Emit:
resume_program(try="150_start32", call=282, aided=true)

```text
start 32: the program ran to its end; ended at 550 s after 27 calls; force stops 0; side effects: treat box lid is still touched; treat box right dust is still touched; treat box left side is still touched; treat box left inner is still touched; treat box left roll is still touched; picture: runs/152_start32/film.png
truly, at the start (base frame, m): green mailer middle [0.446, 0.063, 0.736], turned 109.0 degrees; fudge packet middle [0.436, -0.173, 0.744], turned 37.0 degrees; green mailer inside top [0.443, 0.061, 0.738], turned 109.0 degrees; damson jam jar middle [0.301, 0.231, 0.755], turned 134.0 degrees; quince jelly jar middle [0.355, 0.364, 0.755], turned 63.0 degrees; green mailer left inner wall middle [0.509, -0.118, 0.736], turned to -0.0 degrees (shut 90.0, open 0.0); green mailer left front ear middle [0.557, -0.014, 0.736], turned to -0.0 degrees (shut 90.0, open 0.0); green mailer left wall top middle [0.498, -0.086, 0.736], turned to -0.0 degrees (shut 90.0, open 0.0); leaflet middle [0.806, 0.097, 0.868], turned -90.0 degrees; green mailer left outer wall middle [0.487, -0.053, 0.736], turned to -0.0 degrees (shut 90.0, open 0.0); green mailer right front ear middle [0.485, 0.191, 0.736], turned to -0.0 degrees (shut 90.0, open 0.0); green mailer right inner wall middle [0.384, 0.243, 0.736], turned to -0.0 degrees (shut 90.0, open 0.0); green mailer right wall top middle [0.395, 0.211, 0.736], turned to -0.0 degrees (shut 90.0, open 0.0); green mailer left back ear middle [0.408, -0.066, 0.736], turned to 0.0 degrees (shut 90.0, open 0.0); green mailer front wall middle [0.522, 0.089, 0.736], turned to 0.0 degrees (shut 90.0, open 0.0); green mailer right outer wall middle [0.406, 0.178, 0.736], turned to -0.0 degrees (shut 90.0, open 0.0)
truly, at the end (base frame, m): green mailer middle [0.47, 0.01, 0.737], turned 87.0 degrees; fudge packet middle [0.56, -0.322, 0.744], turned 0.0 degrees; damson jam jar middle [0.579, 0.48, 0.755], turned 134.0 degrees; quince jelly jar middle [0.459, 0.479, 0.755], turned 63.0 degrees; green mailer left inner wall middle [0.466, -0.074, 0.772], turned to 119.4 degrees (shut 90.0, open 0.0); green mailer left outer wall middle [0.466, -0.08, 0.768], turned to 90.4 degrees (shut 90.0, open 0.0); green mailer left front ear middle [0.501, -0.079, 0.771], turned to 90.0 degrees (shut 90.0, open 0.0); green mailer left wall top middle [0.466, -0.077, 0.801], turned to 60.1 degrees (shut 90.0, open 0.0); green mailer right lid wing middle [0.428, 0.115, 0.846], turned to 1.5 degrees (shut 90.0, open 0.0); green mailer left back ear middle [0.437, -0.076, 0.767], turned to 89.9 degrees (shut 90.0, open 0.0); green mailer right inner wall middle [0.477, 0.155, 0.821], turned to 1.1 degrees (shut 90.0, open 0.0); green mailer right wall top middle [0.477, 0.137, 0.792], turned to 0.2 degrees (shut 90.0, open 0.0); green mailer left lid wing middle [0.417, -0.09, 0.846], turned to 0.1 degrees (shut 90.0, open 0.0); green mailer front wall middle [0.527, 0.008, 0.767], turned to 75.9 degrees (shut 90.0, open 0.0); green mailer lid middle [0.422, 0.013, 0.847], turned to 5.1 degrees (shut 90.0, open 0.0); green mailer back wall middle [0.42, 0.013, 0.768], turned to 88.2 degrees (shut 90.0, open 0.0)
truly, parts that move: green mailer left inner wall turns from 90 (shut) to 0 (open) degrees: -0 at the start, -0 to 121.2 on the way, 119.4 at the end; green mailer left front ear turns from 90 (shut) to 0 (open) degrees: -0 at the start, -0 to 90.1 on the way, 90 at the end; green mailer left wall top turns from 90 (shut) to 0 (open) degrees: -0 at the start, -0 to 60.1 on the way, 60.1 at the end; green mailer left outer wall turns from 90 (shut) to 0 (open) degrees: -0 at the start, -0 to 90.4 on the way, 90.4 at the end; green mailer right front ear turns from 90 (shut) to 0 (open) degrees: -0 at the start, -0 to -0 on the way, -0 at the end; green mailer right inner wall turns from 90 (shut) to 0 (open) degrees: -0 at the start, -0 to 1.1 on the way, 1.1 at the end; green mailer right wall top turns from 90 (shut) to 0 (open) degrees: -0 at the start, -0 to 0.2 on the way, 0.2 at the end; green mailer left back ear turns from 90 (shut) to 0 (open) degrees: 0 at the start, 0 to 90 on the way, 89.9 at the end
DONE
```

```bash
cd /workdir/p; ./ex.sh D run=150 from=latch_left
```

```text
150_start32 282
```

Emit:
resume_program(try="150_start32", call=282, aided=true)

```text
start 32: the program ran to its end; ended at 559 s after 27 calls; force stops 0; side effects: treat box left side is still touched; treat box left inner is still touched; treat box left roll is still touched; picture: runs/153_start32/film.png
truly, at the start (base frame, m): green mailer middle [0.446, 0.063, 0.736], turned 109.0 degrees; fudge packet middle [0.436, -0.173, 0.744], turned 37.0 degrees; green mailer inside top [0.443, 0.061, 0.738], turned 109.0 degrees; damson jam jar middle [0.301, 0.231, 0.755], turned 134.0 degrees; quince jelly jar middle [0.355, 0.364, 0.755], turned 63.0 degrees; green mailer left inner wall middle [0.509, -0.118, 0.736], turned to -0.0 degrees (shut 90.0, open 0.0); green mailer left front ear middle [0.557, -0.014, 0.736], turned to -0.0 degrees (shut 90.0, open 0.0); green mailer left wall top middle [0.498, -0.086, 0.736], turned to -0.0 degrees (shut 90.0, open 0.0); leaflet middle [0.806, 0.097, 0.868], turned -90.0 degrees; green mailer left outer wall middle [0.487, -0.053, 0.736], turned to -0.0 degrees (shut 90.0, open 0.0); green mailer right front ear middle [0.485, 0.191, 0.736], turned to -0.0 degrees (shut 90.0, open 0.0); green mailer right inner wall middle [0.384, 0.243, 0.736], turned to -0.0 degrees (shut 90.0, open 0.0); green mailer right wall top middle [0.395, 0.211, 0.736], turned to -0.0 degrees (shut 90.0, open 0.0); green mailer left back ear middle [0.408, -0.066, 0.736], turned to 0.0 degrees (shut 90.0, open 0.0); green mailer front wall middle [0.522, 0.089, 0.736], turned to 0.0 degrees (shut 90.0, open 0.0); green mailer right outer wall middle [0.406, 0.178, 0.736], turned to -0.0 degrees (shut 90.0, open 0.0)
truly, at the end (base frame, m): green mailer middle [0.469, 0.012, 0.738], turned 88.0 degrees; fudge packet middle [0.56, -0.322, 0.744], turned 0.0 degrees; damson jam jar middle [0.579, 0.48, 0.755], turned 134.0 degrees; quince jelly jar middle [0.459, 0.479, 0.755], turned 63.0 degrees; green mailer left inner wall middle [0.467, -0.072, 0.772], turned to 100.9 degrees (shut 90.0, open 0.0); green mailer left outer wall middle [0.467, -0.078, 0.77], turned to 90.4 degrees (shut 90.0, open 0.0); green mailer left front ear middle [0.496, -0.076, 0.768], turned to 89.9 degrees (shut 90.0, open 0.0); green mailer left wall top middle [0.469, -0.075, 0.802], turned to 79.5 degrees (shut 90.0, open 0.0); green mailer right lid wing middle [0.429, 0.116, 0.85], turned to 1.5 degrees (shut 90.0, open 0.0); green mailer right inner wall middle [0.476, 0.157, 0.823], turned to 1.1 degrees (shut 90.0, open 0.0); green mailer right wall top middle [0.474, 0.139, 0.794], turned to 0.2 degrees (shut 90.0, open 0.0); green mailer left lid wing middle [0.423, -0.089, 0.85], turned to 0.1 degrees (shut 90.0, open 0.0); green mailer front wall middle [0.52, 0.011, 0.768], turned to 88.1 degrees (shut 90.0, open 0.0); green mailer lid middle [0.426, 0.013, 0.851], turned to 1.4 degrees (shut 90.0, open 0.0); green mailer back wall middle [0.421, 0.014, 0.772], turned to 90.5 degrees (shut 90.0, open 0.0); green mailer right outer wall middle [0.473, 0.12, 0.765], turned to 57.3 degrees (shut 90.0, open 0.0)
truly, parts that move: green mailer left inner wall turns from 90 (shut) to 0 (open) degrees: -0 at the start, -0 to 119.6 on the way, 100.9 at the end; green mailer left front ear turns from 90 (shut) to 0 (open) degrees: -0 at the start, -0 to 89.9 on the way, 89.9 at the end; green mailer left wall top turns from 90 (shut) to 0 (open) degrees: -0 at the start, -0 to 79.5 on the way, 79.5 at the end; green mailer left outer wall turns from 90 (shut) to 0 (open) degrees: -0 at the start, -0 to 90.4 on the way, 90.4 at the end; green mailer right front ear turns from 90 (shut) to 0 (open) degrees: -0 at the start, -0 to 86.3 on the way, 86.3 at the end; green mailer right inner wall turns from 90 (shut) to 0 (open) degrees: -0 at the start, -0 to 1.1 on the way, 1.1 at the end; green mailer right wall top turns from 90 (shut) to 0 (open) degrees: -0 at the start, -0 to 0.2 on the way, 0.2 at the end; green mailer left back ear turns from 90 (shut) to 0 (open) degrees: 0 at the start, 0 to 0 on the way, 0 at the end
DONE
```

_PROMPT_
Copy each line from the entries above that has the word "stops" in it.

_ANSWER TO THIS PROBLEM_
start 32: the program ran to its end; ended at 550 s after 27 calls; force stops 0; side effects: treat box lid is still touched; treat box right dust is still touched; treat box left side is still touched; treat box left inner is still touched; treat box left roll is still touched; picture: runs/152_start32/film.png
start 32: the program ran to its end; ended at 559 s after 27 calls; force stops 0; side effects: treat box left side is still touched; treat box left inner is still touched; treat box left roll is still touched; picture: runs/153_start32/film.png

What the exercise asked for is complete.